Literature DB >> 11841430

Expansion of cytotoxic effectors with lytic activity against autologous blasts from acute myeloid leukaemia patients in complete haematological remission.

Giovanni F Torelli1, Anna Guarini, Gabriella Palmieri, Massimo Breccia, Antonella Vitale, Angela Santoni, Robin Foa.   

Abstract

New therapeutic approaches are needed to improve the cure rates in acute myeloid leukaemia (AML).
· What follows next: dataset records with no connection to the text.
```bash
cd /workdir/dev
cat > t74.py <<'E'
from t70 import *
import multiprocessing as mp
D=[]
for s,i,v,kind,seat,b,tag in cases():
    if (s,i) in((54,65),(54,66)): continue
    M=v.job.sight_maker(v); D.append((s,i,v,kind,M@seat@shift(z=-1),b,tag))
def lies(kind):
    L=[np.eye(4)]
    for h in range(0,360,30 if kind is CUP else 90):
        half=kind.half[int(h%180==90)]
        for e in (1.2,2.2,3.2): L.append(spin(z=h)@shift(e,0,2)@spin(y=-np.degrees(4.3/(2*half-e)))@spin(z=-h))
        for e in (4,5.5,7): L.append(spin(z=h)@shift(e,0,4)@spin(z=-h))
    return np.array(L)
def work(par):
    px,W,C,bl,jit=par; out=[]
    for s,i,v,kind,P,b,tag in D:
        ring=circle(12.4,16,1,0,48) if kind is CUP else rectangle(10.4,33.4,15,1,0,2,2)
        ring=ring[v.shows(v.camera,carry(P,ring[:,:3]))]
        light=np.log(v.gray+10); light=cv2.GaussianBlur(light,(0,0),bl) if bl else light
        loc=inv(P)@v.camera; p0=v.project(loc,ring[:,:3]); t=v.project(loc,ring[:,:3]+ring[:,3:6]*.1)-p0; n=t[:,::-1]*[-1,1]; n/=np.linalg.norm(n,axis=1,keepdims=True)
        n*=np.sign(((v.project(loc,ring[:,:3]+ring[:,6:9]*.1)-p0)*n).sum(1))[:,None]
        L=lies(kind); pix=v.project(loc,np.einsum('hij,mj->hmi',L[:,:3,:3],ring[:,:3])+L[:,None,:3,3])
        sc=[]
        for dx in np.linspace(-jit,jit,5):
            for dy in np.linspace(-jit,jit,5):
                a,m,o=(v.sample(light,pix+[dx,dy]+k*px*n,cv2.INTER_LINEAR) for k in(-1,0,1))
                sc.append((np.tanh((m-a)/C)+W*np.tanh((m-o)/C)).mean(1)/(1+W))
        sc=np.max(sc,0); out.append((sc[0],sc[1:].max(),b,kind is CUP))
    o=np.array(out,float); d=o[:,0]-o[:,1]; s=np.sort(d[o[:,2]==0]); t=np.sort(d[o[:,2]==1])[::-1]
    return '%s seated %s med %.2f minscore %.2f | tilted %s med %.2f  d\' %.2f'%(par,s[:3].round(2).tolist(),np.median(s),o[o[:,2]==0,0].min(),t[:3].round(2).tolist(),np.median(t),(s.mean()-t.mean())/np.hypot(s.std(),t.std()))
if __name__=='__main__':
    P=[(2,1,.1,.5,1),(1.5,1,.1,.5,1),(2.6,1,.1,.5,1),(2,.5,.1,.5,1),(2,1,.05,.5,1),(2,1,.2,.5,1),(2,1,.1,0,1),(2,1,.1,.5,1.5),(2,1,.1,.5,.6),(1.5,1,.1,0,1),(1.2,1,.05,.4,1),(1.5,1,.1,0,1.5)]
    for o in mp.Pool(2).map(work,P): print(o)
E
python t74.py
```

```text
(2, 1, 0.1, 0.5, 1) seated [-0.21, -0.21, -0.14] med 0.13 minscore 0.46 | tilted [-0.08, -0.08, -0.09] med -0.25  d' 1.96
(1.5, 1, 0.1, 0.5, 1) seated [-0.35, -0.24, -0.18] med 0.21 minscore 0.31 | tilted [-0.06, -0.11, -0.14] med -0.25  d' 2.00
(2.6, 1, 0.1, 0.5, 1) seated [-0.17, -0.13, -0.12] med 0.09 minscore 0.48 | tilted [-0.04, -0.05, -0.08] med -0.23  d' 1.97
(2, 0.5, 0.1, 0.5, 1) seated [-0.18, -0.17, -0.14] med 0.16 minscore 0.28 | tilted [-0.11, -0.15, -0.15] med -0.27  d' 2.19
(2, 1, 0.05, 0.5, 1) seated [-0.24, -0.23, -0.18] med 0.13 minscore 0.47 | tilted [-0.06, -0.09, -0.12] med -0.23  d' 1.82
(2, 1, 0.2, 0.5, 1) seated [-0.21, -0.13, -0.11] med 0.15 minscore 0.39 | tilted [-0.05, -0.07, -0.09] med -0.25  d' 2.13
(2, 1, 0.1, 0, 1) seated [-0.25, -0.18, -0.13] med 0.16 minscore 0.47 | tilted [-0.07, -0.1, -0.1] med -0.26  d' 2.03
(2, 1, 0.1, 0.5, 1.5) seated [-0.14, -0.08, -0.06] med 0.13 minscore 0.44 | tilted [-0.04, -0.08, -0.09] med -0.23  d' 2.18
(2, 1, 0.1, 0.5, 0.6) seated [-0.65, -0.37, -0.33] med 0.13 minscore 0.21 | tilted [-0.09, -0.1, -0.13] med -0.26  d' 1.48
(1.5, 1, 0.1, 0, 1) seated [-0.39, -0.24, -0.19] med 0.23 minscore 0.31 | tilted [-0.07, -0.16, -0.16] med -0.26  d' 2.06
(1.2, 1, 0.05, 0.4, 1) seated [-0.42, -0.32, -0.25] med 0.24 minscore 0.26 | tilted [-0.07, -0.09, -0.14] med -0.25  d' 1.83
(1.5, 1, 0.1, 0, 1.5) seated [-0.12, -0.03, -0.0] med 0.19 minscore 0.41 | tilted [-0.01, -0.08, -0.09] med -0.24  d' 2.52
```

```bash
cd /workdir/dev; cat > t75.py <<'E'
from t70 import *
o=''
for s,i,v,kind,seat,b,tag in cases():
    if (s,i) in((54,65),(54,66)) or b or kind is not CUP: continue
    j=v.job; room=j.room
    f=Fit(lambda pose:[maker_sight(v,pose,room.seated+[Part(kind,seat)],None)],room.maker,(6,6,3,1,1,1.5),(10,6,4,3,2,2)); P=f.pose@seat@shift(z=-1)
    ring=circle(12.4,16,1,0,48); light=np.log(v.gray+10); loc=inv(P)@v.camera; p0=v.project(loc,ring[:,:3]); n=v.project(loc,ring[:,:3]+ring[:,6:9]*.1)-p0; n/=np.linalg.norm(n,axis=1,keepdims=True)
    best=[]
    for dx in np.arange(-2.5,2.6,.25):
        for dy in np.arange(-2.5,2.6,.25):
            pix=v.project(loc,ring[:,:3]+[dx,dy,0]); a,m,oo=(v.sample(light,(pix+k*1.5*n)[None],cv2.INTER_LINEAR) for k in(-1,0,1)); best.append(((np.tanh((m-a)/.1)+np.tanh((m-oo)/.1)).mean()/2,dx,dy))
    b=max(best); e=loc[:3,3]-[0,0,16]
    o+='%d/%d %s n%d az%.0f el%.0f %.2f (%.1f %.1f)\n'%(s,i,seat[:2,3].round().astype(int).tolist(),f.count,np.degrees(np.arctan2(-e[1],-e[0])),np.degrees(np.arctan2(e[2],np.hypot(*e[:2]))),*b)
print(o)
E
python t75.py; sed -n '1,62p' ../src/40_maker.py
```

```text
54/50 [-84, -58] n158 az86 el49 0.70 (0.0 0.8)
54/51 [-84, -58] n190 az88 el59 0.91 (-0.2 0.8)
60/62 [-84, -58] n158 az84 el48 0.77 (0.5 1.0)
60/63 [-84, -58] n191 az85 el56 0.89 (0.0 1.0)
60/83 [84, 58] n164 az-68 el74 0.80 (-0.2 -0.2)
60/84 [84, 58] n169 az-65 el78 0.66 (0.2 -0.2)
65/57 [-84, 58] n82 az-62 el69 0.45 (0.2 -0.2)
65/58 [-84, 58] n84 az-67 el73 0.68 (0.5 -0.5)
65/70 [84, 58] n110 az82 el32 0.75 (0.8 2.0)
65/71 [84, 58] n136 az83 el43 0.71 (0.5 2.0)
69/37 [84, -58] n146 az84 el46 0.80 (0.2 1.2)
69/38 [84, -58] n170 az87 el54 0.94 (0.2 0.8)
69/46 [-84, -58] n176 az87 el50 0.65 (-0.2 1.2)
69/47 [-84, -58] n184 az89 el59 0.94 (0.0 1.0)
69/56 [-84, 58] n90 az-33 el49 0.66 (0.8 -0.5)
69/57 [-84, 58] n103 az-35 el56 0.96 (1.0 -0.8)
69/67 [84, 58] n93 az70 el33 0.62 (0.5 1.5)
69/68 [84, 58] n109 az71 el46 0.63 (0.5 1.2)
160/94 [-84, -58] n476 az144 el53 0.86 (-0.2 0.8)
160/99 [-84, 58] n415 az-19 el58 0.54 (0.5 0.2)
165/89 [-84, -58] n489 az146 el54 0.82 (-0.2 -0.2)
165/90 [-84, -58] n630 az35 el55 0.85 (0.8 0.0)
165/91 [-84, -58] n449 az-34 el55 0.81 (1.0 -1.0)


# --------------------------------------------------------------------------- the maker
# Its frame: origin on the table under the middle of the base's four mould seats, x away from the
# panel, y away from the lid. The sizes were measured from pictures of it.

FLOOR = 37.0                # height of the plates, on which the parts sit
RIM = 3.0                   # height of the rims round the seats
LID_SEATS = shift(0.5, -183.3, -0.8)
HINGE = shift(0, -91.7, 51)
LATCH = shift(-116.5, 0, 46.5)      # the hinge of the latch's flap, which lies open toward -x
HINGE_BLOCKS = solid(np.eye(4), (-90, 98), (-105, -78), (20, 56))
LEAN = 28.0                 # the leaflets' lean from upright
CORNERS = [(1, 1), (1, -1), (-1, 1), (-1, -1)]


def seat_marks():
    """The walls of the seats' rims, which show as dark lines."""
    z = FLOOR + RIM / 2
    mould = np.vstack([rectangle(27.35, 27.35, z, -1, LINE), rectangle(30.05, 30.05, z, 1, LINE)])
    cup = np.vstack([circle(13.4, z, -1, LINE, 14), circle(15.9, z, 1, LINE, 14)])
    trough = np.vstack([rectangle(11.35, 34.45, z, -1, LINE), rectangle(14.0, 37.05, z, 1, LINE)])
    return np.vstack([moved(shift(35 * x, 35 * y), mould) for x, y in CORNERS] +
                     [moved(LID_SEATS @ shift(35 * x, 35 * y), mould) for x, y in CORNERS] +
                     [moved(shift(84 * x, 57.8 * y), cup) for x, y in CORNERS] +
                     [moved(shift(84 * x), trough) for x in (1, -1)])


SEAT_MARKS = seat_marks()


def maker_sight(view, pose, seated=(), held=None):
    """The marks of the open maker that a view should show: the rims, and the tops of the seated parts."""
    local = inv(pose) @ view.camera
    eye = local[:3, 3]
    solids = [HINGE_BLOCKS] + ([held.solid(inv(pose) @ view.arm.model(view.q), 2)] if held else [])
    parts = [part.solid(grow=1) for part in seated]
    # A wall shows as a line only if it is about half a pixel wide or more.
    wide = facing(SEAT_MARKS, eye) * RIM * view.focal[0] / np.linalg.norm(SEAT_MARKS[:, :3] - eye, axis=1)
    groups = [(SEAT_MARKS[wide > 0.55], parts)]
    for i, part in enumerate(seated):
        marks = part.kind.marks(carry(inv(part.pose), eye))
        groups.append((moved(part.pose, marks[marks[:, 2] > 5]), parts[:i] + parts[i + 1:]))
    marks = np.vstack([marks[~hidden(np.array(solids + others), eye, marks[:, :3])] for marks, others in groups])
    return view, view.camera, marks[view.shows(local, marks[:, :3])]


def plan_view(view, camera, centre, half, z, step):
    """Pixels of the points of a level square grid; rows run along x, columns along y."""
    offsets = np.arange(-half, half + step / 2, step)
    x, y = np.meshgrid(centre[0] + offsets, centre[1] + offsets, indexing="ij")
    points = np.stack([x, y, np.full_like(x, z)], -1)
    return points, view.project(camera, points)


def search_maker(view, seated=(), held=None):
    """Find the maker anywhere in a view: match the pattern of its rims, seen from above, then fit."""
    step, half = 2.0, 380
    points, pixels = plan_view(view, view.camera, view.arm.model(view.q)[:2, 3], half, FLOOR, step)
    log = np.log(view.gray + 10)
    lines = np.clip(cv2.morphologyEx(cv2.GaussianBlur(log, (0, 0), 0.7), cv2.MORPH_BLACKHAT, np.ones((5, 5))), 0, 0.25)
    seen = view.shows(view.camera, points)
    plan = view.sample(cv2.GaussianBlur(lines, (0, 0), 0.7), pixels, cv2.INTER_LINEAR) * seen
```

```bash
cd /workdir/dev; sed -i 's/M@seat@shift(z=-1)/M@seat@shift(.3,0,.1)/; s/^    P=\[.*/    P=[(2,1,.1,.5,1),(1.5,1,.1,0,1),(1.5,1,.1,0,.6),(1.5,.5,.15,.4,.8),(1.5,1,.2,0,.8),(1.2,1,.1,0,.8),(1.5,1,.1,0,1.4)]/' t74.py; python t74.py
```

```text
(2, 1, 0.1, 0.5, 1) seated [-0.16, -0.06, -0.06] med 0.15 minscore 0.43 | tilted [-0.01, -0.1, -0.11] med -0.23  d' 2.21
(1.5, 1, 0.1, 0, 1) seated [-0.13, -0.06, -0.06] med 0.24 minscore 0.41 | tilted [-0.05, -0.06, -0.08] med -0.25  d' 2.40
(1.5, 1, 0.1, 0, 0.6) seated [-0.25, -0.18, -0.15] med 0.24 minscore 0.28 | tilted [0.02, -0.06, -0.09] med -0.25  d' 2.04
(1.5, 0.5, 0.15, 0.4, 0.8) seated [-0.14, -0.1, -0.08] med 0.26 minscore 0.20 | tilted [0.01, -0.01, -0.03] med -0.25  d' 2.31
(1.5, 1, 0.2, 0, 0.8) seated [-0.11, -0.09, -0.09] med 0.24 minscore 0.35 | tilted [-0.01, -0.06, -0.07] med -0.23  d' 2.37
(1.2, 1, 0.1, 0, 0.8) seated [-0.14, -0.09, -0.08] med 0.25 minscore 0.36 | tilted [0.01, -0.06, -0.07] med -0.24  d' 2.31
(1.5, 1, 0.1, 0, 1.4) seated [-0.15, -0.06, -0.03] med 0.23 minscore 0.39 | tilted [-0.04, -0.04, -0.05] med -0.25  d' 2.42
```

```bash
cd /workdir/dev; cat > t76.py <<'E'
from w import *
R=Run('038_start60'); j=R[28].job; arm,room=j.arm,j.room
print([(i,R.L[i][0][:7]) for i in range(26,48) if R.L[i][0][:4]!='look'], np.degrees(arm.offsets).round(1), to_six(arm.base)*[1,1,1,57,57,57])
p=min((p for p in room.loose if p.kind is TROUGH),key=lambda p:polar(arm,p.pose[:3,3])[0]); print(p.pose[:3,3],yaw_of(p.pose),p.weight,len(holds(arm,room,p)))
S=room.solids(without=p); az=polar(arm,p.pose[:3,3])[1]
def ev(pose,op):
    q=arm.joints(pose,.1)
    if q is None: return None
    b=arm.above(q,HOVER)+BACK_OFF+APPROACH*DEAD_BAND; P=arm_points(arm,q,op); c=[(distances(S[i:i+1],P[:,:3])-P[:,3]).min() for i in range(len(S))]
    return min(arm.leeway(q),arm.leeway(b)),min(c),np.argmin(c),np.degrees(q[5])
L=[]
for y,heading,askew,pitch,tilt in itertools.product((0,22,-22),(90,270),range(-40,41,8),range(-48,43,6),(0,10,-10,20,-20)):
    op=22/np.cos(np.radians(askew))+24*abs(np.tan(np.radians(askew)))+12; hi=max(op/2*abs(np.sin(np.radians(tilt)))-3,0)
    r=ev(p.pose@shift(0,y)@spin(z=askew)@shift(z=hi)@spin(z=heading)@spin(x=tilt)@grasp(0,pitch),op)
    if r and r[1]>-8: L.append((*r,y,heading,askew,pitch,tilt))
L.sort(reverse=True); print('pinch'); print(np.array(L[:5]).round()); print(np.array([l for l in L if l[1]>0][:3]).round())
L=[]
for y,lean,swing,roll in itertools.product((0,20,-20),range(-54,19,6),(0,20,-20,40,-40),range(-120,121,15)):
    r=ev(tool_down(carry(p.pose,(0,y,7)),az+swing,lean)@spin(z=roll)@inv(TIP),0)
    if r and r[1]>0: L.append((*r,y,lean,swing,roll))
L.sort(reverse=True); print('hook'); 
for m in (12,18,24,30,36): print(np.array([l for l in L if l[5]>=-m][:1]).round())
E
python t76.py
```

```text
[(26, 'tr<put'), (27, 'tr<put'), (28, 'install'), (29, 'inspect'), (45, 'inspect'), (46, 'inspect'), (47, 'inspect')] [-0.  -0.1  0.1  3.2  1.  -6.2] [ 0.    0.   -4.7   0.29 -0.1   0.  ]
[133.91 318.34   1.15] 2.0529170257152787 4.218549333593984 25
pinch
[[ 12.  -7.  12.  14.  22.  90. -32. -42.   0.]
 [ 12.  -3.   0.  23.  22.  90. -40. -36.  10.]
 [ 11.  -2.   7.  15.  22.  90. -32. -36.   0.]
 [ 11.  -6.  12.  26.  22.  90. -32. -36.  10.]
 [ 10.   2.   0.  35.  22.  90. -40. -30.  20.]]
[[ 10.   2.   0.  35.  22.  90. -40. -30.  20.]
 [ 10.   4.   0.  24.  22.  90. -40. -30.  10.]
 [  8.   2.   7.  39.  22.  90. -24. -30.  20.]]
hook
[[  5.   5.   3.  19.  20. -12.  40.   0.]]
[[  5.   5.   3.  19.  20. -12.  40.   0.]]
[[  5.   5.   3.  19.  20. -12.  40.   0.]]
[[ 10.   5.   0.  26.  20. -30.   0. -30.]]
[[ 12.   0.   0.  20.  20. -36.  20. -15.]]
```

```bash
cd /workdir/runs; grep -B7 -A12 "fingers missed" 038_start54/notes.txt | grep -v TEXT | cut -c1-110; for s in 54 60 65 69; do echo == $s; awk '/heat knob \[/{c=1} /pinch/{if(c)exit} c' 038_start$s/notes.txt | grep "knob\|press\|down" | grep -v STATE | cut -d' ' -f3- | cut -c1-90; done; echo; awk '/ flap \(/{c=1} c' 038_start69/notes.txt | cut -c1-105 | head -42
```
The present study was designed to investigate whether: (1) cytotoxic lymphocytes could be expanded from AML patients in complete remission; (2) their signal transduction machinery was preserved; (3) these cells were capable of producing cytokines involved in the cytolytic process; and (4) these cells showed cytotoxic activity against allogeneic and autologous blasts. By co-culturing blood mononuclear cells with feeder cells, we obtained an average 5.3-fold increase in the total cell number and a 35-fold increase in natural killer (NK) cells. Expression of the zeta chain and of tyrosine kinases of the Src and Syk-ZAP families involved in the triggering of NK functions was analysed on expanded cells. The results demonstrated a signal transduction apparatus preserved and quantitatively similar to that of normal donors. After phorbol myristate acetate and ionomicin stimulation, the ability of expanded cells to produce interferon gamma and tumour necrosis factor alpha was documented. Patients' expanded cells showed a cytotoxic activity against target lines and allogeneic blasts which was similar to that of normal donors. Purification experiments indicated that the NK cell fraction was responsible for most of the lytic effect. More significantly, these cells also exerted a lytic effect against autologous blasts that could be further enhanced following incubation with low-dose interleukin 2. These findings document the possibility of expanding cytotoxic effectors with preserved signal transduction machinery and autologous killing capacity from AML patients in remission, and suggest a new potential immunotherapeutic strategy for the management of early disease recurrence or of residual disease.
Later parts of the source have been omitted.